Strength comes in different forms. For some, like Pat Buck, 34, strength means his wife. But strength, he says, also means Mark Henry, an Olympic powerlifter who Pat once wrestled, and who picked up all 210 pounds of Pat with one hand and tossed him like a small sack of potatoes.
For the March issue of Men’s Health, we photographed 36 men from around the U.S. and representing each decade of post-teenage manhood: the 20s, 30s, 40s, and 50s (and beyond). We wanted to know what it means to be fit at any age. But we also wanted to learn other bites of wisdom from these men, like how they understand “strength” and who the strongest people in their lives are. As we expected, we heard a lot about moms.
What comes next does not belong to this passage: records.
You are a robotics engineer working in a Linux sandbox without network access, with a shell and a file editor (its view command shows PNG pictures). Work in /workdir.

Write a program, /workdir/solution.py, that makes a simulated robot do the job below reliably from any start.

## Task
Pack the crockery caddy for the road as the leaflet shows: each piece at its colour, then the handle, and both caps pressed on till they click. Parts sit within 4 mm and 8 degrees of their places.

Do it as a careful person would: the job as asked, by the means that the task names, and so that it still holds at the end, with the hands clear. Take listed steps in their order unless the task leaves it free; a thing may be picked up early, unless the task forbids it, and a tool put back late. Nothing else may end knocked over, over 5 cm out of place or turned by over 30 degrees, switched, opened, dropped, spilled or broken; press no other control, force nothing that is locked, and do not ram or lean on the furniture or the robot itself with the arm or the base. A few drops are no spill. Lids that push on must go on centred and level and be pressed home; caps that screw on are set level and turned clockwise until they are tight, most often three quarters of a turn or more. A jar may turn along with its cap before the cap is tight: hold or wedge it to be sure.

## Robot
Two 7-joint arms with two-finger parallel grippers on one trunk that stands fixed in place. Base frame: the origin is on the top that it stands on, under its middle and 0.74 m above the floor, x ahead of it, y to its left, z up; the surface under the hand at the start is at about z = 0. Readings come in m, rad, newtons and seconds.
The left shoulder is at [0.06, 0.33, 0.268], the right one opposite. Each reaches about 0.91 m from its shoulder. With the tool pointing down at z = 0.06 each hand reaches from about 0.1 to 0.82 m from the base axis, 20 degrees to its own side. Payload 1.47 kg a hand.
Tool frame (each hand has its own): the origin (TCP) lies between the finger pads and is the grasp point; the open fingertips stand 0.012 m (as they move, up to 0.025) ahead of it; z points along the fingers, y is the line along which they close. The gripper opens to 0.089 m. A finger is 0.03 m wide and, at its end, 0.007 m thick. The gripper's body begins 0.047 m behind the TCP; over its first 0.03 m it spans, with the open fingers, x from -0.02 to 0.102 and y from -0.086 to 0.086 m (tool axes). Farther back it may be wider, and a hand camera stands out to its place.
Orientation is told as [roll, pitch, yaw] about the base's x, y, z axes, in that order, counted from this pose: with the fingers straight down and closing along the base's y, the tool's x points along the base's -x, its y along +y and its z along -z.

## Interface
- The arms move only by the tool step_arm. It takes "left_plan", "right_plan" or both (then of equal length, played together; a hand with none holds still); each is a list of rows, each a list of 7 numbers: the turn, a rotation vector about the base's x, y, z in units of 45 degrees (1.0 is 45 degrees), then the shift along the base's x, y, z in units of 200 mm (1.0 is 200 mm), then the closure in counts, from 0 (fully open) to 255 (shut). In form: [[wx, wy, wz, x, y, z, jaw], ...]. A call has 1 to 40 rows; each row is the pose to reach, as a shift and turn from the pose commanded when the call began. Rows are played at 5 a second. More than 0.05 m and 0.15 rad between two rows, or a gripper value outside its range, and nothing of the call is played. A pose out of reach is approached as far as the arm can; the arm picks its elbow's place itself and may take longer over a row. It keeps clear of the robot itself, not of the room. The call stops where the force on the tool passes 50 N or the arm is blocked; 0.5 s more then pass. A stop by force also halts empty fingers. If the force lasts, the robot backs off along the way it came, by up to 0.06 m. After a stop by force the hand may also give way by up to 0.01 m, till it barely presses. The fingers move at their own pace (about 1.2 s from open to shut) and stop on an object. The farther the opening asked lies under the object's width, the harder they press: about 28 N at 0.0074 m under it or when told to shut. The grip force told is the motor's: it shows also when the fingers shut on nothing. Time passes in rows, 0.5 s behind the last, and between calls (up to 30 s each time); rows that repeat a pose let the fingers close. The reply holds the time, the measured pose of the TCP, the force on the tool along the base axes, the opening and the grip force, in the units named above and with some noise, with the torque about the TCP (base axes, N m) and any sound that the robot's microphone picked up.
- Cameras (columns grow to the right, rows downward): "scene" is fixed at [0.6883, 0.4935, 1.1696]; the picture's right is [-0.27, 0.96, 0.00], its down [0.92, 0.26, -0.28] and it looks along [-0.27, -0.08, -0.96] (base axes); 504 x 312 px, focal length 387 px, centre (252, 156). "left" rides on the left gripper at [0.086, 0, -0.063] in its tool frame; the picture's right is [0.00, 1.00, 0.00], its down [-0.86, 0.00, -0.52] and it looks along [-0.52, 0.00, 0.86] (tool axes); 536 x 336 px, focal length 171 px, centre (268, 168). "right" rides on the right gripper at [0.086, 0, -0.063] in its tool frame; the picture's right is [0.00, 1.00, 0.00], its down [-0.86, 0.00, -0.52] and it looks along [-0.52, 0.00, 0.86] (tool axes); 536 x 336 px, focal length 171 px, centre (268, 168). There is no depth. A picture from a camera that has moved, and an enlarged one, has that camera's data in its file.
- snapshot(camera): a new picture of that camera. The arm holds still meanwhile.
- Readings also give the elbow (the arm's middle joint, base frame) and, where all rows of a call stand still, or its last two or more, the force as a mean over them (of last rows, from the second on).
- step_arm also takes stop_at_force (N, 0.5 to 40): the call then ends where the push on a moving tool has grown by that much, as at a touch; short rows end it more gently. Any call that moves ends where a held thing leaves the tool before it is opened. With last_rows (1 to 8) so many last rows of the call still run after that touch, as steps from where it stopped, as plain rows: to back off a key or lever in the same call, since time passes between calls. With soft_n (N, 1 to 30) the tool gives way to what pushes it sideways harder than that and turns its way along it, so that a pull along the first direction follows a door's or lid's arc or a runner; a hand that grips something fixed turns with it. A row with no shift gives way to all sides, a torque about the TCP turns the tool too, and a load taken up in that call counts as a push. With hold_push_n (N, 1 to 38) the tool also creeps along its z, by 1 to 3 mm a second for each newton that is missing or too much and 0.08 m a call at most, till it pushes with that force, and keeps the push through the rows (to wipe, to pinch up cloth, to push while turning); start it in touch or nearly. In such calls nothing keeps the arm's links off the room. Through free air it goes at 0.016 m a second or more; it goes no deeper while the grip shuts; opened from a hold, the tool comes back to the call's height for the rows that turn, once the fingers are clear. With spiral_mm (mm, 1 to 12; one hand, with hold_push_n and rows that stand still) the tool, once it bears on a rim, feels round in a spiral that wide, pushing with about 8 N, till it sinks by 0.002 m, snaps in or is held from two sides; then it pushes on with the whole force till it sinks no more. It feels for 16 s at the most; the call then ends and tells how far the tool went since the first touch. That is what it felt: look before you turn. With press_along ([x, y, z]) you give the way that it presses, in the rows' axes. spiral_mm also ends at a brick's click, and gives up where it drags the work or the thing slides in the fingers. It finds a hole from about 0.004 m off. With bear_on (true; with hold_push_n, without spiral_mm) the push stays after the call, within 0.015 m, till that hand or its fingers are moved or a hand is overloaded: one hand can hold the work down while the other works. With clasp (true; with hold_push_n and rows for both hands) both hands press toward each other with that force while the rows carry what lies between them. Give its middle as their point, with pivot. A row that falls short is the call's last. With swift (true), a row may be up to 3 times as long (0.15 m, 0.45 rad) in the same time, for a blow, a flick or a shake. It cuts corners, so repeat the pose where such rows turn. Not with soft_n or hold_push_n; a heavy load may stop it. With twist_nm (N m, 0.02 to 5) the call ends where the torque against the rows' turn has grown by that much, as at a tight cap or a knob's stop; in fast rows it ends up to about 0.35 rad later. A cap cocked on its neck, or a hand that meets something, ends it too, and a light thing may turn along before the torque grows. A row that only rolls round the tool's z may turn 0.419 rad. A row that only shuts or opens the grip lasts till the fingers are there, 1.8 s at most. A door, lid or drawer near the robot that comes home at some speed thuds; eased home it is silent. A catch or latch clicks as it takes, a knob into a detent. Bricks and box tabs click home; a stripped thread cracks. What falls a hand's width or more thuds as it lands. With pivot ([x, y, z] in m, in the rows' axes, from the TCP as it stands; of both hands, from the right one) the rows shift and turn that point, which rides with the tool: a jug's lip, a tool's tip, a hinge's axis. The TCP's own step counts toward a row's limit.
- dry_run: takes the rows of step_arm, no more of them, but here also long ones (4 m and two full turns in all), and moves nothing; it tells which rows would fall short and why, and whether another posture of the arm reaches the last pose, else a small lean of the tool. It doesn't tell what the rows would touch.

Like Roderick Sewell Jackson’s mother, who worked hard so that her son could be outfitted with two prosthetic legs. “Now that I’m older and I can understand what she went through,” says Roderick, 26, “it’s amazing.” Or Jack Liang’s mother, who emigrated from China during its one-child policy and moved to America to have her second child, Jack. “They came to a forging country, no money, not speaking English. And they adapted.”
We also heard about grandmas. Like Daniel Landers’ grandma who fled Germany during the Second World War, settled in Shanghai, lived on the streets during much of her childhood, and then emigrated to the United States. “Her physical strength is still comparable to her incredible emotional strength,” says Daniel 25.